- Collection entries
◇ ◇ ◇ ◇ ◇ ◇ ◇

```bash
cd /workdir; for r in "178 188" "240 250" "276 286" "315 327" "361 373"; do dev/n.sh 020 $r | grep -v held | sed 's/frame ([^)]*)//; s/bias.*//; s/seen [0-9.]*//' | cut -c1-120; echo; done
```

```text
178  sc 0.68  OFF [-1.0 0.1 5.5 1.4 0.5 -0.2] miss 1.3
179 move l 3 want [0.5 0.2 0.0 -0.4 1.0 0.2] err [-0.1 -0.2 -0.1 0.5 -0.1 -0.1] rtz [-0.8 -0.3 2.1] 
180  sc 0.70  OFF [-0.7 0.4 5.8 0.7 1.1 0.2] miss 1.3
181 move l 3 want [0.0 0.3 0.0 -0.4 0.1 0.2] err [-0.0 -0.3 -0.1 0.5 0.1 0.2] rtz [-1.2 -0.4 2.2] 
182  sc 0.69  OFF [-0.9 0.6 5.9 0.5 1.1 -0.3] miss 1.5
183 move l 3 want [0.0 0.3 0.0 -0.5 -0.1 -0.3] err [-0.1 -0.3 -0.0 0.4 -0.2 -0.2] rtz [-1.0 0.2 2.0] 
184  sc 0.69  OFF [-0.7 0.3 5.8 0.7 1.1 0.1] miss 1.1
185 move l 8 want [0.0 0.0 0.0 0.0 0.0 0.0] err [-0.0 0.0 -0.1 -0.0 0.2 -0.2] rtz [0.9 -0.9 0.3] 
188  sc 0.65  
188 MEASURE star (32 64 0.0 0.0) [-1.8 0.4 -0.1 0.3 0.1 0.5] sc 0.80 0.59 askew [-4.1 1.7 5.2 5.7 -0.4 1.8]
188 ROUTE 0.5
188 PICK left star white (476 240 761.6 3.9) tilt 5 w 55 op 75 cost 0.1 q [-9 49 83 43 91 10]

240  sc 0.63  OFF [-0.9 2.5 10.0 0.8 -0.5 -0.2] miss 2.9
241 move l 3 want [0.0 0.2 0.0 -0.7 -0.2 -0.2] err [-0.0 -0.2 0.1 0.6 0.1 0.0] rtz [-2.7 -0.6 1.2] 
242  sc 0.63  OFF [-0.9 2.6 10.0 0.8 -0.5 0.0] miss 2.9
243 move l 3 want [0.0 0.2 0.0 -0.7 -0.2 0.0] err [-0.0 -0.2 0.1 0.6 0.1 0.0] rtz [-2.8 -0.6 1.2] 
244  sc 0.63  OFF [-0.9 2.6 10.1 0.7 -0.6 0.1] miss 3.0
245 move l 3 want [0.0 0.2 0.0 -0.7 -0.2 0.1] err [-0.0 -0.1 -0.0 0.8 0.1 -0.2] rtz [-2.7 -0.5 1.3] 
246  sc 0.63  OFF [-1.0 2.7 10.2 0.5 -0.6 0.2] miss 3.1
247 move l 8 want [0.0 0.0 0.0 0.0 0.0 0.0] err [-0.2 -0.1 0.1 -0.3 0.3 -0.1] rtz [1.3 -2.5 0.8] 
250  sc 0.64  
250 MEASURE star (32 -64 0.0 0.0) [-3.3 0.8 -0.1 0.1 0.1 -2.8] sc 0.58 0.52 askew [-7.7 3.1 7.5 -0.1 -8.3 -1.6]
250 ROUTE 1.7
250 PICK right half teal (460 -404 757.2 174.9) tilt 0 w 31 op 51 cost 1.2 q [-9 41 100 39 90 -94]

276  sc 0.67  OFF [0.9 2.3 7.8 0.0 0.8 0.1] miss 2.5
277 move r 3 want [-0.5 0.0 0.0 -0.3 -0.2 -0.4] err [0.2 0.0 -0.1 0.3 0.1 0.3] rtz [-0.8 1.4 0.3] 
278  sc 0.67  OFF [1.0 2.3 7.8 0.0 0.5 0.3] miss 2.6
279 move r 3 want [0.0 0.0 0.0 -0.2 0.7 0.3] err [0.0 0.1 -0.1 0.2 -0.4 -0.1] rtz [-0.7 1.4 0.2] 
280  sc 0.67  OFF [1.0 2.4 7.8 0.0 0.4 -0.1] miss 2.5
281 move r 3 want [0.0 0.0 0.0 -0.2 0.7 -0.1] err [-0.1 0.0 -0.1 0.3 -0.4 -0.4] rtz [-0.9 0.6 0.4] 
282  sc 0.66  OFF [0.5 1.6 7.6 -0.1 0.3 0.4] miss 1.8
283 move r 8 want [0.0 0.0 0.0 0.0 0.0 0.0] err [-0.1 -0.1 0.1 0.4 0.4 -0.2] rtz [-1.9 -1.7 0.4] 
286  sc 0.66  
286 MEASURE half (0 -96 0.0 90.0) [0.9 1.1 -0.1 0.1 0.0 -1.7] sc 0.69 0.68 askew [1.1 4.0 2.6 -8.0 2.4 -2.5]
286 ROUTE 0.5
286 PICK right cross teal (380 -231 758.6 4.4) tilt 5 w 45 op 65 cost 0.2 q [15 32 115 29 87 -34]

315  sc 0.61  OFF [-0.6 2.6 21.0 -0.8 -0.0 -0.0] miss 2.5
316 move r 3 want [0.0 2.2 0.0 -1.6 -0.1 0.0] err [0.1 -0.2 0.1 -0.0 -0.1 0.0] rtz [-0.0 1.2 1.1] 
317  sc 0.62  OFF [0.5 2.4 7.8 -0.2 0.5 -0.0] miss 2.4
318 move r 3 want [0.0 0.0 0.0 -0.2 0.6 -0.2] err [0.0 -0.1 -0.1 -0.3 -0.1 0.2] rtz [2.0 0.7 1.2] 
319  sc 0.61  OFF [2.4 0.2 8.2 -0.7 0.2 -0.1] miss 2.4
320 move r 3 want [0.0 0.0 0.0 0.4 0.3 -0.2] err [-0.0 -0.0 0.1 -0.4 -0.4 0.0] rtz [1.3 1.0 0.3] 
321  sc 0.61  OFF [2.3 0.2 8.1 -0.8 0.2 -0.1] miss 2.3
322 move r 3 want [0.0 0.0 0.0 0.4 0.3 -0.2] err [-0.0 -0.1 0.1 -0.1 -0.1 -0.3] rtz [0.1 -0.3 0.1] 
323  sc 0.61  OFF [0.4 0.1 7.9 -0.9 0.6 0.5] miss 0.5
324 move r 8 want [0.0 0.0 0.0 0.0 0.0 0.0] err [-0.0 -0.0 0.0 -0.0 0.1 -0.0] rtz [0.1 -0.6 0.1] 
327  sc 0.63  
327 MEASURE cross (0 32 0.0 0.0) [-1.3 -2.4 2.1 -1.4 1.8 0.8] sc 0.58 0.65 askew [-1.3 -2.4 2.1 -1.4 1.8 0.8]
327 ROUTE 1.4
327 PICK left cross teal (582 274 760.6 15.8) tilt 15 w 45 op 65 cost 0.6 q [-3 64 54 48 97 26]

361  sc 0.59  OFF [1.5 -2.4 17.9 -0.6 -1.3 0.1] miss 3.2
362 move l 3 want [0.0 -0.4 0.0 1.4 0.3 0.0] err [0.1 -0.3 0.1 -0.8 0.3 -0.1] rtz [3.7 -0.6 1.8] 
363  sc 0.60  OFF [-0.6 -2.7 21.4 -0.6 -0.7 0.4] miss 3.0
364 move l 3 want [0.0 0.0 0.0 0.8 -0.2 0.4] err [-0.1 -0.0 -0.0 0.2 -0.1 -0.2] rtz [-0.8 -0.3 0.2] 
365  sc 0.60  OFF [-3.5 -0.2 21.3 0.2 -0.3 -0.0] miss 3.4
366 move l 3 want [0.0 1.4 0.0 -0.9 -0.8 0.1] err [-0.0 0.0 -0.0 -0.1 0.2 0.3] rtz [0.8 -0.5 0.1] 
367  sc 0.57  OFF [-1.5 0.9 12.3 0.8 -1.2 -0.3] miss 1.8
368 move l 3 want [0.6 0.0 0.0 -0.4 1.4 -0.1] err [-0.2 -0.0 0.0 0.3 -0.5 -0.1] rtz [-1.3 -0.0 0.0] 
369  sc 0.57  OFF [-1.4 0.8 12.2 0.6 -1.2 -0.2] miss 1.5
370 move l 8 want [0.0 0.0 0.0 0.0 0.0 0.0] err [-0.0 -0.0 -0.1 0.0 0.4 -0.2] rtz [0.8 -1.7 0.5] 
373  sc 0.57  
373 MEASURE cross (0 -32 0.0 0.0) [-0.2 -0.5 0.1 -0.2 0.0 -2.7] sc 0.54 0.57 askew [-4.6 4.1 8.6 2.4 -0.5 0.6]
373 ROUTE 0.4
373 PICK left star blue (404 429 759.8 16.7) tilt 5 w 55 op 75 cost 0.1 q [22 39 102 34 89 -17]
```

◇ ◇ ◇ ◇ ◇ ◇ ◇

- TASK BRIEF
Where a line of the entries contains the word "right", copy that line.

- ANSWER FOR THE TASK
250 PICK right half teal (460 -404 757.2 174.9) tilt 0 w 31 op 51 cost 1.2 q [-9 41 100 39 90 -94]
286 PICK right cross teal (380 -231 758.6 4.4) tilt 5 w 45 op 65 cost 0.2 q [15 32 115 29 87 -34]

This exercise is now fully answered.